In the beginning of the college application process, I promised myself that no matter where I ended up, I would embrace the opportunities and maintain my high ambitions. Despite the rejection letters still stored in my email inbox, I don’t regret applying to those top universities in the slightest. I’ve learned that the process is as important as the product and that setting the hurdle high isn’t a bad thing as long as you can get back up and brush yourself off. Oddly enough, realizing how crazily competitive college admissions are these days actually assures me in a way – at least I know the world’s future rests in the competent hands of our generation. Life is undoubtedly full of rejections, but no one rejection is a full measure of your self-worth. I hope that I, along with the other high school graduates of 2014, will remember that.
I’ve also learned not to discount my accomplishments.
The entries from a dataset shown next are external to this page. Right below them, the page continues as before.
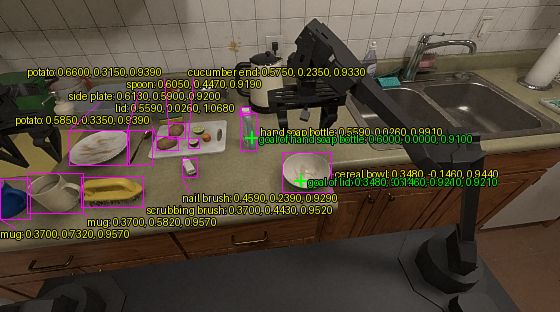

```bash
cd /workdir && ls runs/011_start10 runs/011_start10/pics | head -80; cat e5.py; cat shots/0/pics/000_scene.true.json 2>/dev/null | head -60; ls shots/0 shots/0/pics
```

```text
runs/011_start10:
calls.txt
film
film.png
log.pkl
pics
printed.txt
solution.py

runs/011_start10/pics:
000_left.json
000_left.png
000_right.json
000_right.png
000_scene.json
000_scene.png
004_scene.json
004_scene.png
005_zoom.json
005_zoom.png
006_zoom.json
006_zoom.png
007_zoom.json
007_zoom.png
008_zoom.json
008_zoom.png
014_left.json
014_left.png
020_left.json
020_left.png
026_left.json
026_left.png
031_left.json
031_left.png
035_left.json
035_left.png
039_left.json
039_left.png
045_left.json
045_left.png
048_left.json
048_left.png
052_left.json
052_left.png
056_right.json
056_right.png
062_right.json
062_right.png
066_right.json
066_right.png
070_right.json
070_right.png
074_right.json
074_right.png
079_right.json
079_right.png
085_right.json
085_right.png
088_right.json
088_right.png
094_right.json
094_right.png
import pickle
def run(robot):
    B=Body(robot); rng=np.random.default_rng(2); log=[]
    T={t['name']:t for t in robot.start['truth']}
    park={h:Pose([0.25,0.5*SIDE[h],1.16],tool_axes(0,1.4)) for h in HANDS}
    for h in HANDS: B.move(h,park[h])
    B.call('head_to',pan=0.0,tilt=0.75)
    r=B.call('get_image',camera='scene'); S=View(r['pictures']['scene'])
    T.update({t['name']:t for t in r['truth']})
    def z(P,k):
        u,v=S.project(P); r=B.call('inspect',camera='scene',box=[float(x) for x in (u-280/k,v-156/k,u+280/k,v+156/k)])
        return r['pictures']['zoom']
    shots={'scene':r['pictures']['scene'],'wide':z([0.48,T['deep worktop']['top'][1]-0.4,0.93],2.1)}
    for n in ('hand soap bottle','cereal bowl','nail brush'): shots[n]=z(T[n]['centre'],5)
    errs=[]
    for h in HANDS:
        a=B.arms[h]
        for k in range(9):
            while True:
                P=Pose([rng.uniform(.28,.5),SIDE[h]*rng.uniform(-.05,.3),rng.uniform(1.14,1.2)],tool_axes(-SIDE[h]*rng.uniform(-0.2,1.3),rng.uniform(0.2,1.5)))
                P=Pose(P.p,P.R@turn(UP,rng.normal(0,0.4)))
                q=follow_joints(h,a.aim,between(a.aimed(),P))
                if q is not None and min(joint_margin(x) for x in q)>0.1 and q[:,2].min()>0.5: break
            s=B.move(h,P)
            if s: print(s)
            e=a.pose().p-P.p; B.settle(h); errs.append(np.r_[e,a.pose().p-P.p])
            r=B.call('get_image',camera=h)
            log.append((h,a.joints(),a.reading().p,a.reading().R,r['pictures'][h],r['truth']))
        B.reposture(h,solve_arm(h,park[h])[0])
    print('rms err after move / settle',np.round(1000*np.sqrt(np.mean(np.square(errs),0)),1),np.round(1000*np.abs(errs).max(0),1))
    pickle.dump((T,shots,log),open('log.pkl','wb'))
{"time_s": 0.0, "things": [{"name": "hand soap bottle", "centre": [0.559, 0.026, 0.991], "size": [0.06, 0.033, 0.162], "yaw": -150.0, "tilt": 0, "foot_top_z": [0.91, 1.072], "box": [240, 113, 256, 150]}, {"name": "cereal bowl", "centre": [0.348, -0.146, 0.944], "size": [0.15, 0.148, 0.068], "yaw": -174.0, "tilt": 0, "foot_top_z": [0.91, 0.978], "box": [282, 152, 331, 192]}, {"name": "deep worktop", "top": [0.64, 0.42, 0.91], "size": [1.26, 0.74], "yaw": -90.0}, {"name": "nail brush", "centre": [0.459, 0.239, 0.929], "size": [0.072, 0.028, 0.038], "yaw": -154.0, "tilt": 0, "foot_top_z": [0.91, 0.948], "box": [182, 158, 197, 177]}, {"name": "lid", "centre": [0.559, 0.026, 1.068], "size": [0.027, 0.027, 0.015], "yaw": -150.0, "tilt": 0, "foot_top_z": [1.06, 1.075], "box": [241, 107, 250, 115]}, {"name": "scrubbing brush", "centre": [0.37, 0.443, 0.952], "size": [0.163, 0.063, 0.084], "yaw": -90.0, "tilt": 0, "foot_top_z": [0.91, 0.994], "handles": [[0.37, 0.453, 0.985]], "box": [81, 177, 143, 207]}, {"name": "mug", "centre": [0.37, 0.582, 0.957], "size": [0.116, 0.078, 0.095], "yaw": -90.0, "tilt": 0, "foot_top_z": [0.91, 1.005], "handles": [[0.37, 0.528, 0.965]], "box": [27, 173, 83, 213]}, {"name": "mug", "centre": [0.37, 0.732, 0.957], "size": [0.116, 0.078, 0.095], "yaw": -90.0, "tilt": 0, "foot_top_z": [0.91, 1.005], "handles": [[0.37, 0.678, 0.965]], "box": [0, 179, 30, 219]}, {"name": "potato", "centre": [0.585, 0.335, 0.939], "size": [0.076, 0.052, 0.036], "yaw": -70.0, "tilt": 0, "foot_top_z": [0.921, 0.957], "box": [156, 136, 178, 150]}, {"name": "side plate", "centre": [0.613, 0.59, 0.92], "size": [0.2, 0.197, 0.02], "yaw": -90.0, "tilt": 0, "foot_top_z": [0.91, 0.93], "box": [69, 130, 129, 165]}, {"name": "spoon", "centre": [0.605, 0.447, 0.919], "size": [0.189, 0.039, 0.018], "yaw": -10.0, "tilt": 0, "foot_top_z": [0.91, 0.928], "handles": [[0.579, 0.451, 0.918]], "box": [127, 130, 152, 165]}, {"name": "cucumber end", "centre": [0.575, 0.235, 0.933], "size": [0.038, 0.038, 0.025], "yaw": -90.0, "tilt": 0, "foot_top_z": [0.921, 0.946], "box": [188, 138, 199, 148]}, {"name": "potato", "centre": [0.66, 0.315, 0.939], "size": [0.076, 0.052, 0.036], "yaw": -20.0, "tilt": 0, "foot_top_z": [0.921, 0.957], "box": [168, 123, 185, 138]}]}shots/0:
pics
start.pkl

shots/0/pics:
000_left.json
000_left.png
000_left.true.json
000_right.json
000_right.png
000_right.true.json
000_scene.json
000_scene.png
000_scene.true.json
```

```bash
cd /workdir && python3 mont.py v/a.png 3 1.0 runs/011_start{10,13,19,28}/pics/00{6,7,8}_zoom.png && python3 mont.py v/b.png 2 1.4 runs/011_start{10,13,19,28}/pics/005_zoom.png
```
There are people who would give anything to attend the schools whose offers of admission I’ve decided not to accept, and my idealistic vision of always being among the best does not grant me the privilege of lamenting what I perceive as “not good enough”. For the longest time, I’ve followed the philosophy of “not settling”, but there’s a fine line between striving for improvement and self-criticism for the sake of superiority.
Here I stand at the end of this 7+ month journey. Decisions are tough and none more so than the choice of where I will be attending college for the next four years. Two very different schools sit on opposite coasts of the country, stretching me thin in this mercurial game of tug-of-war. When the choice is made, it will signify both a moment of finality and the beginning of a new adventure.